As noted in that article, president Obama also bought into the deficits outweigh jobs debate. Politically and publicly that might have been the best thing to do when you see the tide of concern shifting. Democrats have so little of the kind of communications infrastructure to fight the of right-wing disinformation campaigns, tactically it might be best for Democrats to buy into such arguments and try to shape them the best they can. This is something that I have shades of disagreement with some liberals about – the power of the presidential soapbox or bully pulpit. Democratic presidents – with no Rupert Murdoch communications empire behind them, no Koch brothers, no Coors family, no Chamber of Commerce – can only nudge messages a certain way. Too much presidential messaging from a Democrat can even backfire. Until Democrats have the kind and size of the noise machine the Right has they will always be at a great disadvantage in sustaining a message.
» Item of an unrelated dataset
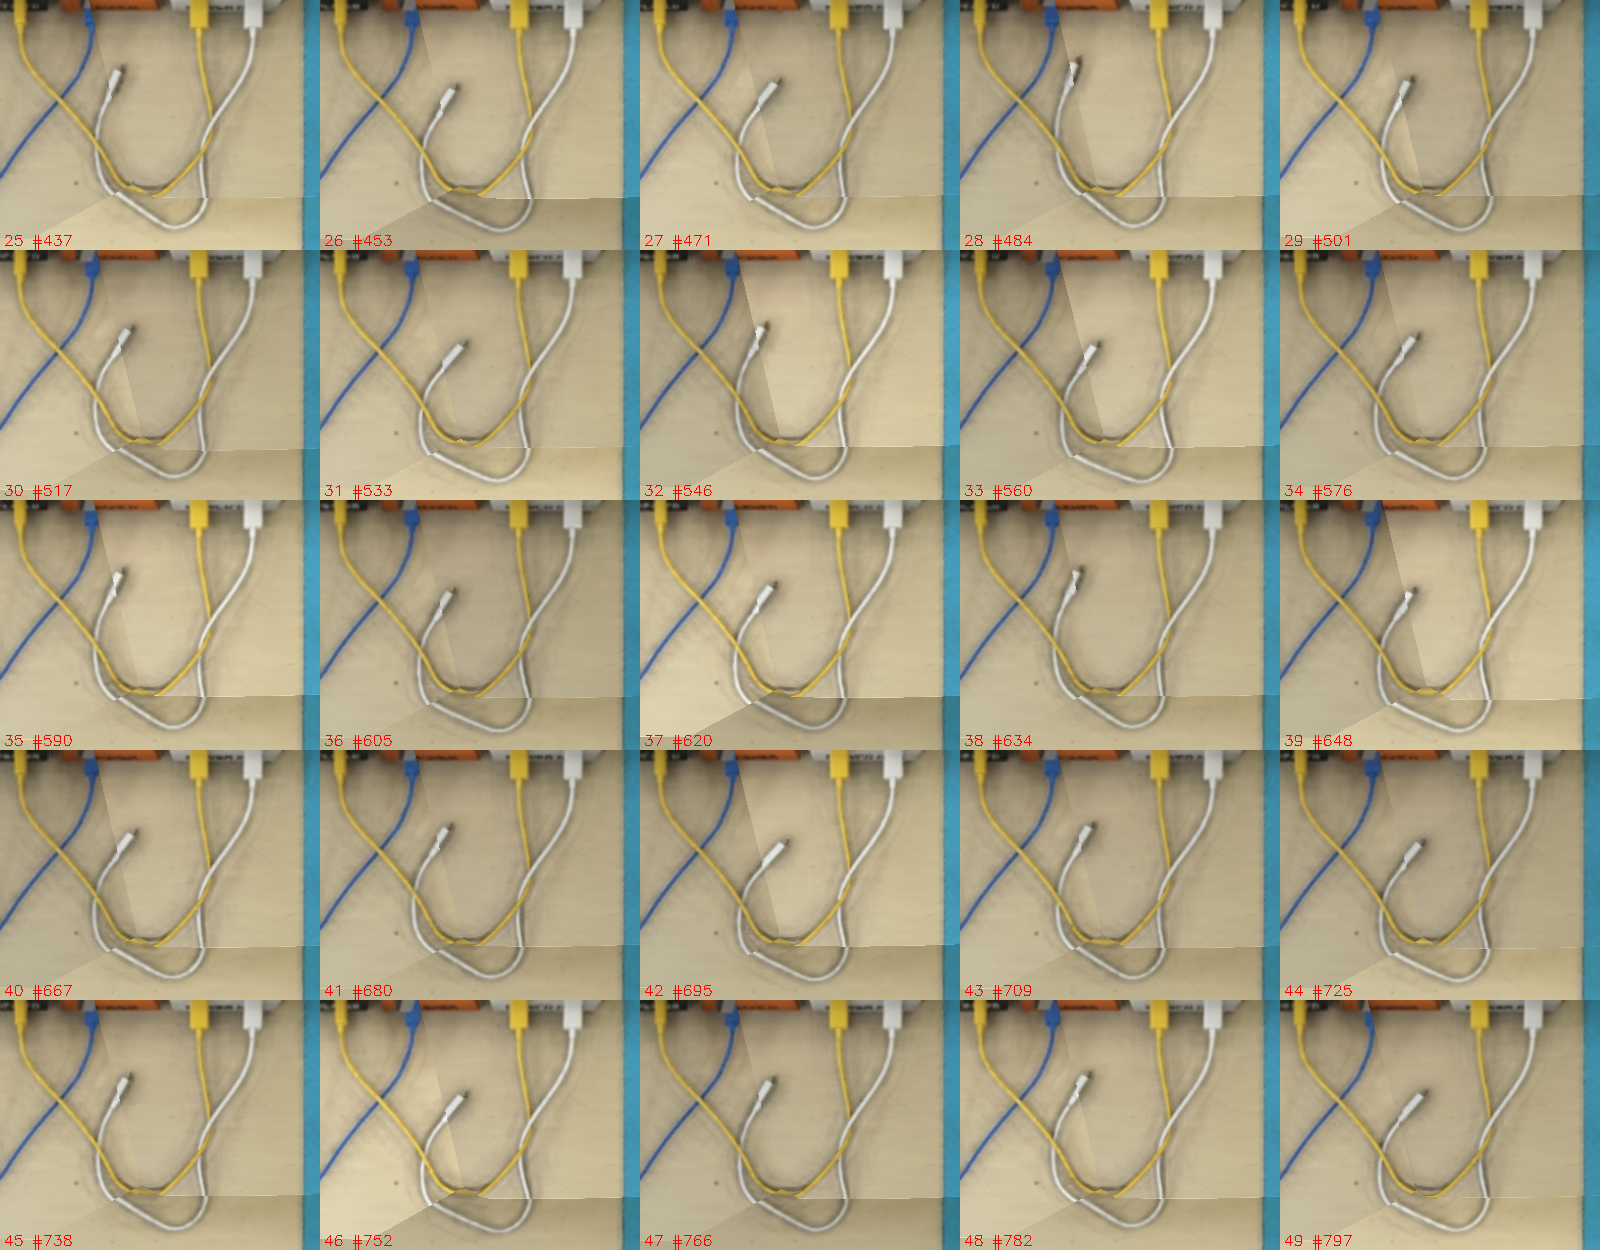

I’ll leave on some more semi-good news. About those”triggers” – Five Things for Liberals to Like in the Debt Ceiling Deal

The trigger: This is counterintuitive, but the trigger is actually pretty good for Democrats. For all that MoveOn thinks that it would force benefit cuts to Medicare, Medicaid and Social Security, it actually wouldn’t trigger benefit cuts to any entitlements. The only cuts it would force would be a 2% or more haircut for Medicare providers. And House Minority Leader Nancy Pelosi, along with most Democrats, has never opposed provider cuts. Not only that, most progressives actually want the Pentagon cuts. So if the committee deadlocks and the trigger is pulled, Democrats won’t be miserable.

The commission: Again, for all the liberal carping about a “Super Congress,” the commission of 12 members — three from each party in each chamber — set up to find the second phase of $1.5 trillion in cuts by Thanksgiving is actually rigged to force some revenue increases. Yes, the Bush tax cuts are off the table. But there are plenty of loopholes, subsidies and other corporate welfare programs that are on the table. And with such a strong trigger, it’s hard to imagine at least one Republican not voting to kill corporate jet subsidies over slashing $500 billion from the defense budget – even if the revenues aren’t offset. The question is: who are Republicans more afraid of, Grover Norquist or the joint chiefs? Democrats’ money is on the joint chiefs.

 

OK, think of this as a P.S. One tea smoker put down her bong long enough to see that they didn’t get all the ransom they think they deserved. Ann Barnhardt writing at the right-wing American Thinker – We The Stupid

I stand here in abject stupefaction.  The so-called “right” or “Tea Party” in this republic is being so thoroughly rolled and defeated that I am struggling to come up with an adequate violent submission metaphor that does not involve prison rape . . . and they honesty think that they’re “winning.”  Really?  You call this winning?

She uses some very suspect numbers and suggests that Obama be “removed” from office, but she does get the general drift of some of the cuts, like “not spending” money on Afghanistan being counted as a spending cut.